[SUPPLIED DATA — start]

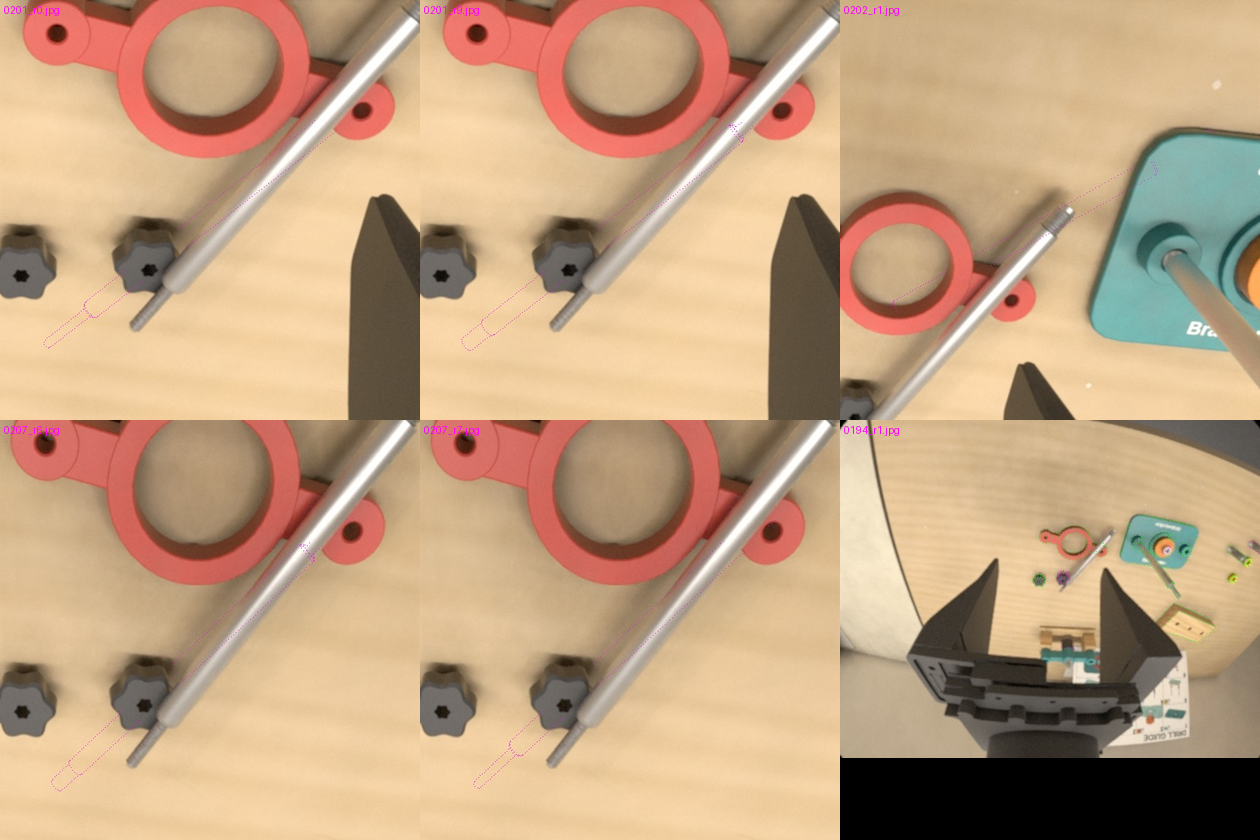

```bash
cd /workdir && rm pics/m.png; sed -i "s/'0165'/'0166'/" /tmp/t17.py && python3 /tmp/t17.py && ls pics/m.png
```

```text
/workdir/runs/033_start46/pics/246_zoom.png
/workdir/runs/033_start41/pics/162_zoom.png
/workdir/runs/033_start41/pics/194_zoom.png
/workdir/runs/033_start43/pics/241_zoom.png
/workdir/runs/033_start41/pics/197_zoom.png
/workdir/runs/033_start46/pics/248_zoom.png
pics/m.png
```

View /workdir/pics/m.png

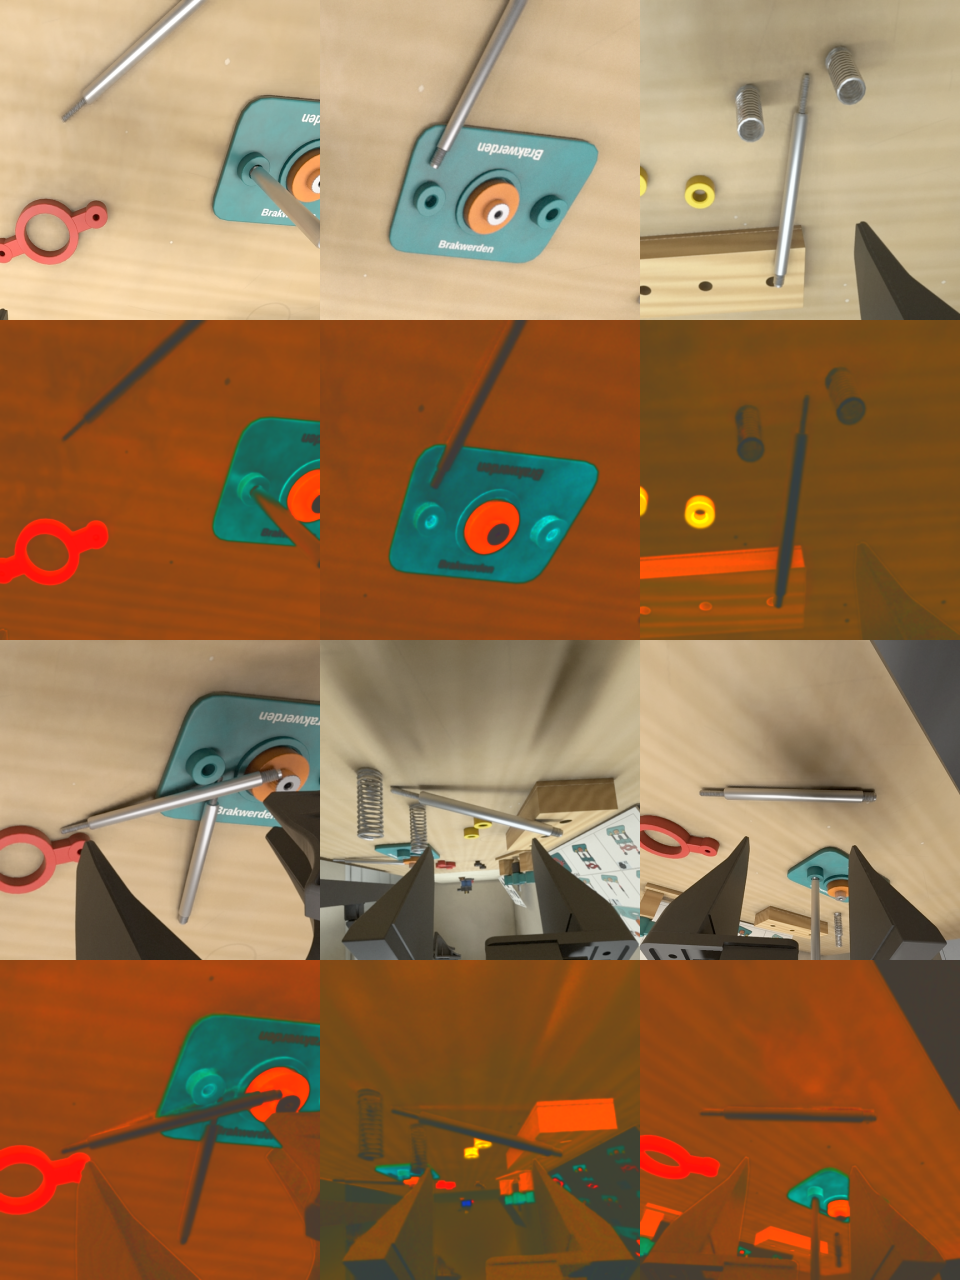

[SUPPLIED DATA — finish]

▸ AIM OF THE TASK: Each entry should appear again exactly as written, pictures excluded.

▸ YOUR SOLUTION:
```bash
cd /workdir && rm pics/m.png; sed -i "s/'0165'/'0166'/" /tmp/t17.py && python3 /tmp/t17.py && ls pics/m.png
```

```text
/workdir/runs/033_start46/pics/246_zoom.png
/workdir/runs/033_start41/pics/162_zoom.png
/workdir/runs/033_start41/pics/194_zoom.png
/workdir/runs/033_start43/pics/241_zoom.png
/workdir/runs/033_start41/pics/197_zoom.png
/workdir/runs/033_start46/pics/248_zoom.png
pics/m.png
```

View /workdir/pics/m.png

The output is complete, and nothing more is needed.